Trump campaign spokesman Steven Cheung called the brief “falsehood-ridden” and “unconstitutional” and repeated oft-stated allegations that Smith and Democrats were “hell-bent on weaponizing the Justice Department.” Trump, in a separate post on his Truth Social platform, said the case would end with his “complete victory.”
The filing alleges that Trump “laid the groundwork” for rejecting the election results before the contest was over, telling advisers that in the event he held an early lead he would “declare victory before the ballots were counted and any winner was projected.”
Immediately after the election, prosecutors say, his advisers sought to sow chaos in the counting of votes.
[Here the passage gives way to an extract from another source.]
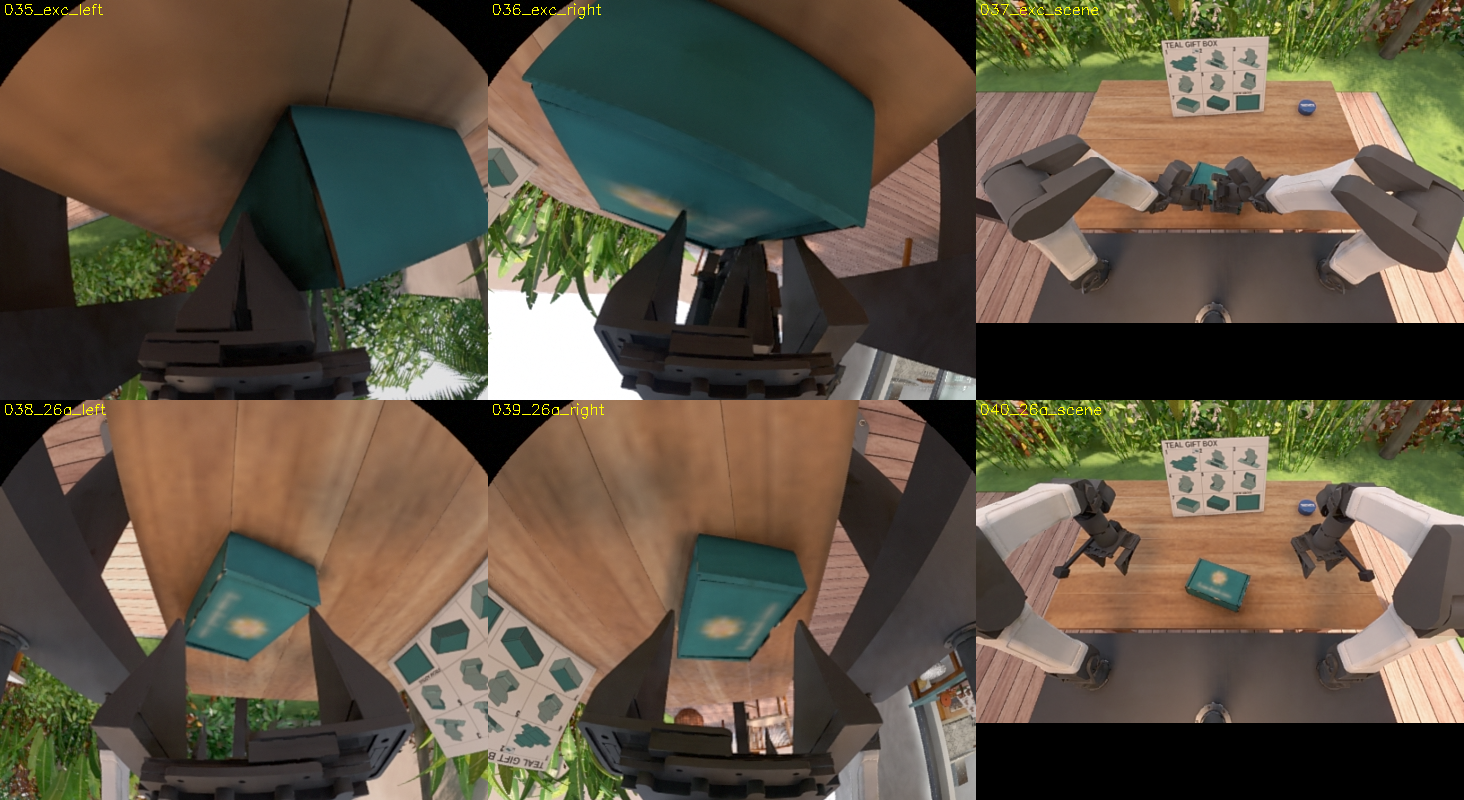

In one instance, a campaign employee described as a Trump co-conspirator was told that results favoring Democrat Joe Biden at a Michigan polling center appeared accurate. The person is alleged to have replied: “find a reason it isnt” and “give me options to file litigation.”
Prosecutors also alleged that Trump advanced claims of fraud despite knowing they were false, recounting how he conceded to others that allegations of election irregularities made by attorney Sidney Powell were “crazy” and referenced the science fiction series “Star Trek.” Even so, days later, he promoted on Twitter a lawsuit she was about to file.
In demonstrating his apparent indifference to the accuracy of the election fraud claims, prosecutors also cite an account of a White House staffer who after the election overheard Trump telling his wife, daughter and son-in-law on Marine One: “It doesn’t matter if you won or lost the election. You still have to fight like hell.”
The filing also includes details of conversations between Trump and Pence, including a private lunch on Nov. 12, 2020, in which Pence “reiterated a face-saving option” for Trump, telling him, “Don’t concede but recognize the process is over.”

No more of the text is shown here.